Non-cobordant hyperbolic manifolds
Jacopo G. Chen
TL;DR
The paper proves that for every $n\ge 4$ with $n\not\equiv 3\pmod{4}$ there exists a connected closed hyperbolic $n$-manifold that does not bound a compact $(n+1)$-manifold, by linking the unoriented cobordism class to the fixed-point set of an involution and employing a geodesic embedding of arithmetic hyperbolic manifolds. Central to the method is expressing $[M]$ in terms of projective bundles over fixed submanifolds and computing the Thom homomorphism value $\varphi^n[M]$ via Stiefel–Whitney data; this yields a computable invariant that distinguishes cobordism classes. The Kolpakov–Reid–Slavich embedding is extended to manifolds with involutions and, together with a twist operation, enables iterative dimension-raising while preserving arithmetical structure to control the invariant.

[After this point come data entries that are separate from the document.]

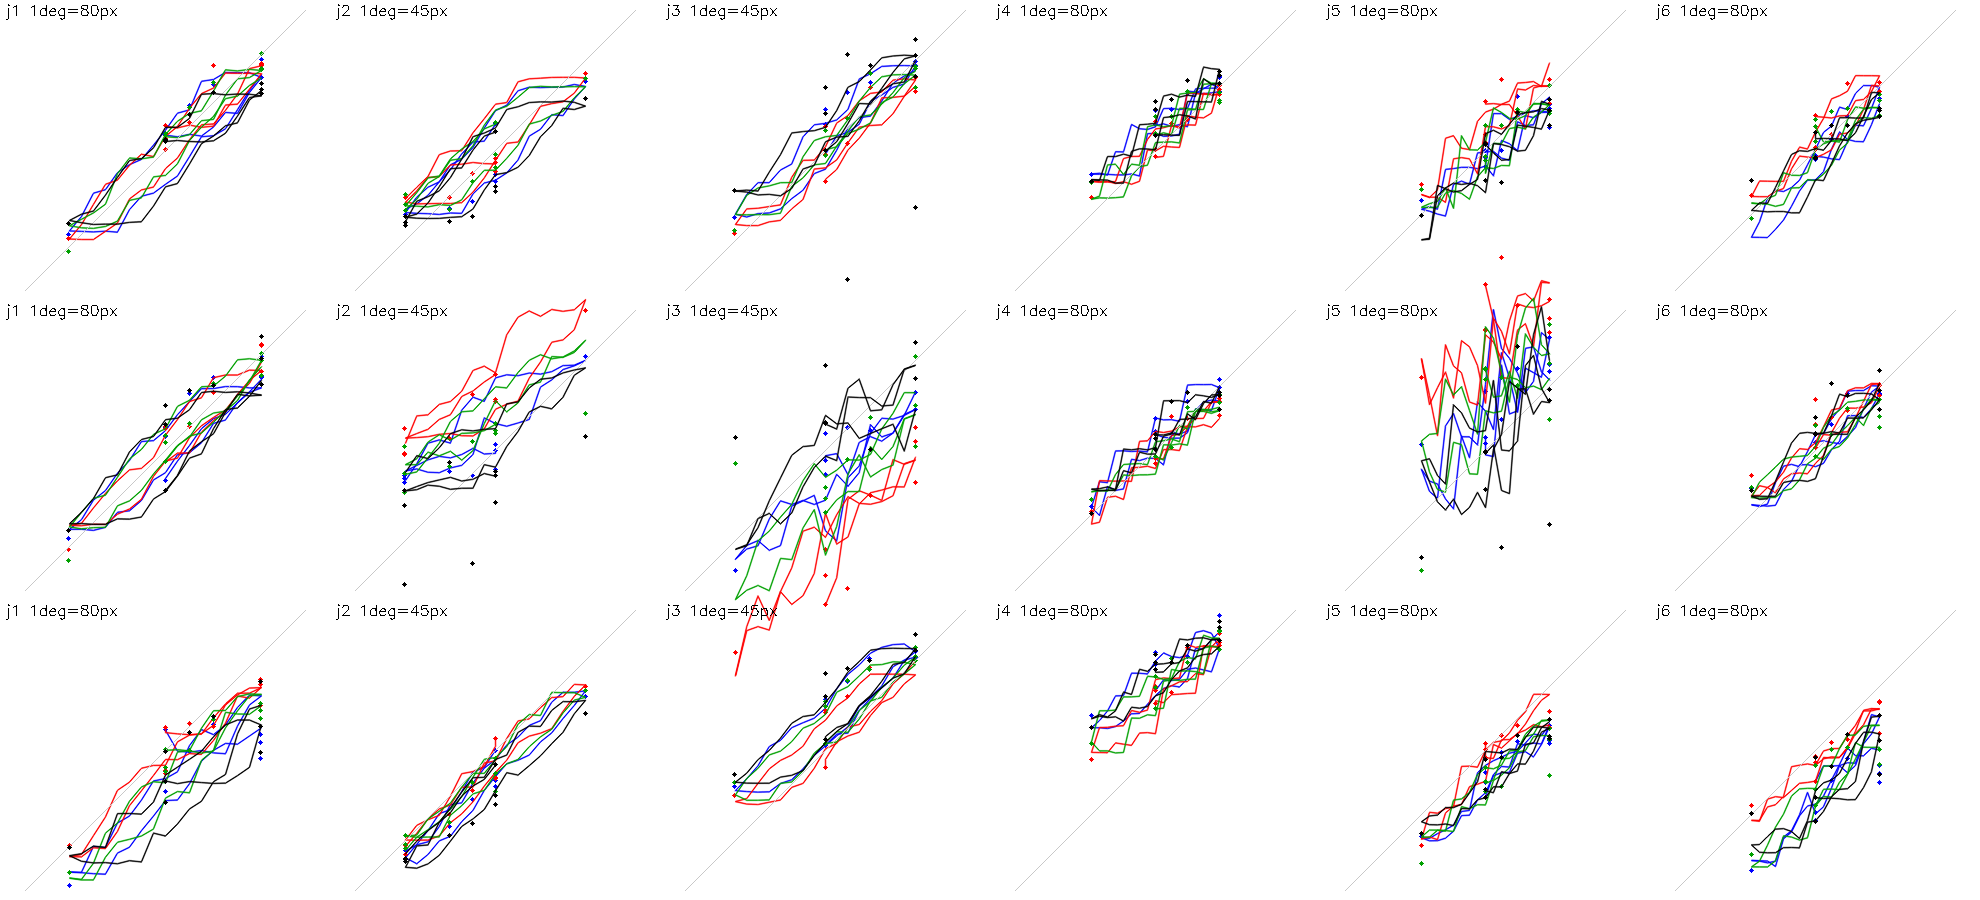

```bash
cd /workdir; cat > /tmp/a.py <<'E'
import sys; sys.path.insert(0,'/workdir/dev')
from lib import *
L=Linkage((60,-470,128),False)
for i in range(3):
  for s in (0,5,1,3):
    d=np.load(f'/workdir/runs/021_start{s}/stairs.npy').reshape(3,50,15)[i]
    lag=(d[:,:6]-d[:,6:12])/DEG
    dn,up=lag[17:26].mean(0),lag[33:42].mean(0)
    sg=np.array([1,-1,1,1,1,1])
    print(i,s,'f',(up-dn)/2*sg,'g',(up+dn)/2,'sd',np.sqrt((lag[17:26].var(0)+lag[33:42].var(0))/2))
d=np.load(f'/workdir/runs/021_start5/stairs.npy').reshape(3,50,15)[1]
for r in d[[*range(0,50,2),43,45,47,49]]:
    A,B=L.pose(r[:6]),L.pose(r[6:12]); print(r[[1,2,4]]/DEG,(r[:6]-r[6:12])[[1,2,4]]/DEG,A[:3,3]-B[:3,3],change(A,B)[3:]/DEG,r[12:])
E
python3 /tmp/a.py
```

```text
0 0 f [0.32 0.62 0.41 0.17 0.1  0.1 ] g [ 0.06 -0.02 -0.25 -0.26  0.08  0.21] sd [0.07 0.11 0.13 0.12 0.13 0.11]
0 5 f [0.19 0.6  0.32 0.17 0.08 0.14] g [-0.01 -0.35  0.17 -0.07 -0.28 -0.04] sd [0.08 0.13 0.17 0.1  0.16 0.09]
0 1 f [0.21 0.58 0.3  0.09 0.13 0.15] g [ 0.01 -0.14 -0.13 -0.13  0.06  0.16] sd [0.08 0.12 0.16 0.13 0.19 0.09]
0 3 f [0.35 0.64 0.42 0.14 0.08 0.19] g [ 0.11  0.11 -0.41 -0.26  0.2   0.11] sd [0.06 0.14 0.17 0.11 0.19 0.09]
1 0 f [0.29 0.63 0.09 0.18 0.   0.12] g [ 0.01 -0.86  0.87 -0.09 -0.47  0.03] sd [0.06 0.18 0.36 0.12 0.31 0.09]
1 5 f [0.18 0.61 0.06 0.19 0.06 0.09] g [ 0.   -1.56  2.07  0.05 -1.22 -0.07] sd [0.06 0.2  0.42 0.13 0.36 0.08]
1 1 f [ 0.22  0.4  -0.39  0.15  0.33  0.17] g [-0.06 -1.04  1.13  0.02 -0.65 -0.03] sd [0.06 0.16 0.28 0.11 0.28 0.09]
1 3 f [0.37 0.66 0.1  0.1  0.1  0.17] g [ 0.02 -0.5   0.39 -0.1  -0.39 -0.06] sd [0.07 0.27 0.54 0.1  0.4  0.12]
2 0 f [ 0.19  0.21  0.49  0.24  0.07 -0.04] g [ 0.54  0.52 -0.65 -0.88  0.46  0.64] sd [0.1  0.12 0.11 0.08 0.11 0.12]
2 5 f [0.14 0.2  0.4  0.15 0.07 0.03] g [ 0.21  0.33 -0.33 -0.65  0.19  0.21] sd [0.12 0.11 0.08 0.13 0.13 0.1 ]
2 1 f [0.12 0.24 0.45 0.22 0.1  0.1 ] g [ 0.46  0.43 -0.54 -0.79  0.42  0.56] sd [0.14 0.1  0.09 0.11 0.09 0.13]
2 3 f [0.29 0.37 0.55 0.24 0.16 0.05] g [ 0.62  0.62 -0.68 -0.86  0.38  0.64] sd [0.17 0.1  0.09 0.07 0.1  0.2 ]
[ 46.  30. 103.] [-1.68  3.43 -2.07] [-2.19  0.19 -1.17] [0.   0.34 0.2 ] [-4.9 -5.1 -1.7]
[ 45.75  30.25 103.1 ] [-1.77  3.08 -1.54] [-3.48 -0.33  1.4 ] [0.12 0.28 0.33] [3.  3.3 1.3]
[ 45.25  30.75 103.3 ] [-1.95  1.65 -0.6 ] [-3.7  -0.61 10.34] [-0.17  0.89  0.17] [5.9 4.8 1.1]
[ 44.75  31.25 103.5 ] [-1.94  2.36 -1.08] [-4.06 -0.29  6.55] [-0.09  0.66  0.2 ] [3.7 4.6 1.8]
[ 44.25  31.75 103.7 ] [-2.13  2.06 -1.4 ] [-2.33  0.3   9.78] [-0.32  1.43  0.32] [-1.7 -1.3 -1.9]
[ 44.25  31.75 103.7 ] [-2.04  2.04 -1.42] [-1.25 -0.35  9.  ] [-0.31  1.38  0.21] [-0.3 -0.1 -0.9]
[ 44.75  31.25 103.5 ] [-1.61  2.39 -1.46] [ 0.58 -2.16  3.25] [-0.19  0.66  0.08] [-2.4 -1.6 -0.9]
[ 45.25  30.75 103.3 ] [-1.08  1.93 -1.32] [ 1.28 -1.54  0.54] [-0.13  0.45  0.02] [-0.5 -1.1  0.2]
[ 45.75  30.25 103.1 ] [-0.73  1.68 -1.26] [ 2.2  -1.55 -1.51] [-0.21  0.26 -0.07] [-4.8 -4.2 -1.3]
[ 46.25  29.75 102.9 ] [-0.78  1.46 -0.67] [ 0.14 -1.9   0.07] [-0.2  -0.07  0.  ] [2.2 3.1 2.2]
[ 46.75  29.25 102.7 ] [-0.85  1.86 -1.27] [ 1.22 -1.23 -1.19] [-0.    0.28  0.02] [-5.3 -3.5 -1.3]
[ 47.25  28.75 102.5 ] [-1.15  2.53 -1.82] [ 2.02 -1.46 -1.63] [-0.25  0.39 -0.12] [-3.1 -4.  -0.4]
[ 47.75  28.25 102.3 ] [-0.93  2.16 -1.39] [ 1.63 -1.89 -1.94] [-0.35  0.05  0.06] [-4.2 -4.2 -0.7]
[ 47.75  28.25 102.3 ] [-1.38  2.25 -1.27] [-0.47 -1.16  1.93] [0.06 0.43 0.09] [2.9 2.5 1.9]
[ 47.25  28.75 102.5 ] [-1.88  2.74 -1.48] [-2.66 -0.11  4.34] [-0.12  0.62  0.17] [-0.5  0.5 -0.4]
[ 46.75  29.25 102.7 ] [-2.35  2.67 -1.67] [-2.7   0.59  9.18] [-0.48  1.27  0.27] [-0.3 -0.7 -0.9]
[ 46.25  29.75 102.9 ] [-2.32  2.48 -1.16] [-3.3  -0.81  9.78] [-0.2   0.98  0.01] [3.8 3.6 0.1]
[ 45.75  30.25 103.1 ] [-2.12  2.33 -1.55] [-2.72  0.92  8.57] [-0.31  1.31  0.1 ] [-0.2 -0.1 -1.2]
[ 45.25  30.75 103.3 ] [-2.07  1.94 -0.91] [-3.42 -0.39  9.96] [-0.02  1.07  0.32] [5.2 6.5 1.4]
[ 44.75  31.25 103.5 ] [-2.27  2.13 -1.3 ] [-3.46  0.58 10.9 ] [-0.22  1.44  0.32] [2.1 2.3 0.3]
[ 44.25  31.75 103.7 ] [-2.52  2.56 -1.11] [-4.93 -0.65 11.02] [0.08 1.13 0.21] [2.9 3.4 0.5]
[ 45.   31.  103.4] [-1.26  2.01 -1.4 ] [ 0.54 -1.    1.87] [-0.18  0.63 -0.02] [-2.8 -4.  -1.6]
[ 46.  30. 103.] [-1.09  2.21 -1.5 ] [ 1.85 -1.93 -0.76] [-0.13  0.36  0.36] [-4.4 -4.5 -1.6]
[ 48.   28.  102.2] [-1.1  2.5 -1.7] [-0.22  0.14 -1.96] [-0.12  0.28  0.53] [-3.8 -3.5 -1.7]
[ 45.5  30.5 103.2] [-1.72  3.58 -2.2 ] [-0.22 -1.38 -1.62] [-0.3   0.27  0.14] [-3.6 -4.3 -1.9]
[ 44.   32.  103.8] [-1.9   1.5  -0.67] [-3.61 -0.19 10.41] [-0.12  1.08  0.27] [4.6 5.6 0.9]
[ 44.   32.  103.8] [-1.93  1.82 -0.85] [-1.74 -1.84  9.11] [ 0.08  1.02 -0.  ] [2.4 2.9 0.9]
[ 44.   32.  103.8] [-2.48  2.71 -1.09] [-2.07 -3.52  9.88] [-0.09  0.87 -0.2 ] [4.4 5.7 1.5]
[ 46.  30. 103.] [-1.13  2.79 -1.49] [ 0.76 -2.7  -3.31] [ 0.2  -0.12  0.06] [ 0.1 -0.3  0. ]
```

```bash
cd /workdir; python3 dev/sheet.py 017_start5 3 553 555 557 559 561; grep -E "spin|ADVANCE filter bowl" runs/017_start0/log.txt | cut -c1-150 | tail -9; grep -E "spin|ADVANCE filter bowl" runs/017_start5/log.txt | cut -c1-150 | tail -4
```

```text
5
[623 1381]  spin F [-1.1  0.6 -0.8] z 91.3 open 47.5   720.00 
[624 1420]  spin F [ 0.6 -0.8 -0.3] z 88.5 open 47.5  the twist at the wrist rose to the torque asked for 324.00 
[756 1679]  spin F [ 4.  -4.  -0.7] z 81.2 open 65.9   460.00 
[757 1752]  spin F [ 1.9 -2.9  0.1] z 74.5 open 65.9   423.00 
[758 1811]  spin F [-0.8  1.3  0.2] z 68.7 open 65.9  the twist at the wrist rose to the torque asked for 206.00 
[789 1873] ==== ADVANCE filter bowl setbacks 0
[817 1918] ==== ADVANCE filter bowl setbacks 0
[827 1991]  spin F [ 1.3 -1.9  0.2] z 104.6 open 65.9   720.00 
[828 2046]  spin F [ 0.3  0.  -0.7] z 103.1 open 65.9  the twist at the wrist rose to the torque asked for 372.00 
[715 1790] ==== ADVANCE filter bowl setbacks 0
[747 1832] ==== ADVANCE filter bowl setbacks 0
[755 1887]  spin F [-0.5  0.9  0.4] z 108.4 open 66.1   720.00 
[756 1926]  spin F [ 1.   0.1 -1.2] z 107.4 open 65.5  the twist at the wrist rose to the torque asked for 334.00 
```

The paper also outlines strategies to handle the remaining dimensions $4m+3$ (excluding $n=2^k-1$) and discusses the implications for even dimensions, including explicit starting examples and the limitations of the invariant in fully determining cobordism classes. Overall, the work provides a constructive framework that realizes nontrivial elements in the unoriented cobordism ring by hyperbolic geometry and offers concrete starting points and inductive tools for broad dimensional coverage.
Abstract
In all dimensions $n \ge 4$ not of the form $4m+3$, we show that there exists a closed hyperbolic $n$-manifold which is not the boundary of a compact $(n+1)$-manifold. The proof relies on the relationship between the cobordism class and the fixed point set of an involution on the manifold, together with a geodesic embedding of Kolpakov, Reid and Slavich. We also outline a possible approach to cover the dimensions $4m+3 \ne 2^k-1$.